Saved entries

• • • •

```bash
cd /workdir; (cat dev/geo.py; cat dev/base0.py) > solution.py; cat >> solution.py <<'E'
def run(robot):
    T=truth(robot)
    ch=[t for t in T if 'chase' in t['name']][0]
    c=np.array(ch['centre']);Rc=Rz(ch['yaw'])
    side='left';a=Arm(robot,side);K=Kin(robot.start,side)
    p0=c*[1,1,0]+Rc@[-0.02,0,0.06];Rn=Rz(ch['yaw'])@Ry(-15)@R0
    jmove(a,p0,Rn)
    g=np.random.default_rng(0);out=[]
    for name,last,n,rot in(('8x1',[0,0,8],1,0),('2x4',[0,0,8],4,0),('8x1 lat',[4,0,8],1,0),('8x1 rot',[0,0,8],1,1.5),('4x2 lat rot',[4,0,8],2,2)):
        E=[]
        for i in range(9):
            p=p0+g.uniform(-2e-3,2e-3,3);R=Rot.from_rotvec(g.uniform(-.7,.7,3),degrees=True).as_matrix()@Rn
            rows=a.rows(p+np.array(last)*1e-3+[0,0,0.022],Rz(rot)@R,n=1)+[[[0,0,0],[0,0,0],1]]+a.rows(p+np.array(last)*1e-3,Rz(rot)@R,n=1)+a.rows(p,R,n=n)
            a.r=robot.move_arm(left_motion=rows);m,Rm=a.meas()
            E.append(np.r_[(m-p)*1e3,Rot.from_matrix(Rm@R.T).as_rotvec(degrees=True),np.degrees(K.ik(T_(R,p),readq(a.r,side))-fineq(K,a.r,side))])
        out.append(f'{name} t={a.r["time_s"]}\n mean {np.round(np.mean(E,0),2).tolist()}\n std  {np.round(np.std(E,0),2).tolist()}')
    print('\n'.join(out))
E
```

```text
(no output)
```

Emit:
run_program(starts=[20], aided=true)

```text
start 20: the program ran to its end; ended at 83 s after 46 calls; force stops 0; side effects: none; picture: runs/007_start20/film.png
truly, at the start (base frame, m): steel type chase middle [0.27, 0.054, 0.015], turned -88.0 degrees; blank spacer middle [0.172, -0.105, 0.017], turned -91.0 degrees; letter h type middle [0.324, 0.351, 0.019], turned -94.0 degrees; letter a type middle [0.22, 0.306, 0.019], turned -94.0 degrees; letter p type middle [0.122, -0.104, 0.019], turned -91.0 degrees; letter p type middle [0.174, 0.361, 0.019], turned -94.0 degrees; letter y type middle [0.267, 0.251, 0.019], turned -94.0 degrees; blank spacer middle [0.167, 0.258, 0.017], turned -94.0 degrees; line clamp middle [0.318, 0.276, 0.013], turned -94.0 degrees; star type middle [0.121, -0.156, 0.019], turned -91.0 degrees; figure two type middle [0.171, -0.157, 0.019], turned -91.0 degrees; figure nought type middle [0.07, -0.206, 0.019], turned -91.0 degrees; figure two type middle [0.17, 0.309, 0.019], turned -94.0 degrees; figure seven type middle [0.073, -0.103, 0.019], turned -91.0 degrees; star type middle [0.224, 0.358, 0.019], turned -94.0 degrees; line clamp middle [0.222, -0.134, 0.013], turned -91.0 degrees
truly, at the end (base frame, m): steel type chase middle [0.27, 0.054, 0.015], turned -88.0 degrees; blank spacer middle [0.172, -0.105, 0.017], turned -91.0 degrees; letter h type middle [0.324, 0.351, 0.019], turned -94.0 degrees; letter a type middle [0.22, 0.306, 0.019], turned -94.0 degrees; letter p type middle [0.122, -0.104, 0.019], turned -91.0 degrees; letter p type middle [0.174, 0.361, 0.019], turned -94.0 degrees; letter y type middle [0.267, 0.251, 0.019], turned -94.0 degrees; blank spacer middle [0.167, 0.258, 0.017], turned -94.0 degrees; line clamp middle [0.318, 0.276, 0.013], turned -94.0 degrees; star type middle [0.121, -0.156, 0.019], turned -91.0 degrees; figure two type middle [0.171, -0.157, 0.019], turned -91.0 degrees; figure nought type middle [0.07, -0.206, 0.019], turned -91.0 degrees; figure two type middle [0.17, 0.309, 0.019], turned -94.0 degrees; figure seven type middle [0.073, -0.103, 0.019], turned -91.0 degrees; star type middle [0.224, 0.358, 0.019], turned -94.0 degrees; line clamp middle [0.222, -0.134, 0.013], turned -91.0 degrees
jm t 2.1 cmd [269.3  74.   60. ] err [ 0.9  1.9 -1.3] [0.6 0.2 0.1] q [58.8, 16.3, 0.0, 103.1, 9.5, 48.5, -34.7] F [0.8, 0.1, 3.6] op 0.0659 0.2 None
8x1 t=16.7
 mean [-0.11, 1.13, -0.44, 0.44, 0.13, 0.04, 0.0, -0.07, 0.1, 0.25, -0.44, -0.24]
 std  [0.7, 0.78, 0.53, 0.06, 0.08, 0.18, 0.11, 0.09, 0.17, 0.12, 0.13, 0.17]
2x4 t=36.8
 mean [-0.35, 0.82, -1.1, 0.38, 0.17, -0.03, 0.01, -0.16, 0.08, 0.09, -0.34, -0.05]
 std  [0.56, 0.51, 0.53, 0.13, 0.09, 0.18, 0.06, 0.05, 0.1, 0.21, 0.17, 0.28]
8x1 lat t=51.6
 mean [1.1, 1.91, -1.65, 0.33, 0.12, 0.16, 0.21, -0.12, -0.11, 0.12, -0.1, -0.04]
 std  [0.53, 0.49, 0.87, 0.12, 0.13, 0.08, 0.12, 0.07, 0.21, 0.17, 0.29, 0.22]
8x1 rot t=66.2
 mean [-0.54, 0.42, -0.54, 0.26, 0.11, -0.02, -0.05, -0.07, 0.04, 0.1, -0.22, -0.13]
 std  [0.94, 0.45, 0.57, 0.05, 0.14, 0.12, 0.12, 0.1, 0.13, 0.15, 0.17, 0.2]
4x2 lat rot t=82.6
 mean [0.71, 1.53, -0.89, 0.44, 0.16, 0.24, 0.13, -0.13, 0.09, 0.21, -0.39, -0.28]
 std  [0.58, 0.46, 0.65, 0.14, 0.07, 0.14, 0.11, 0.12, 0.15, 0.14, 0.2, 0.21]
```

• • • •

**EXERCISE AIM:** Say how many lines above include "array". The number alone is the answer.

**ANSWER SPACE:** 2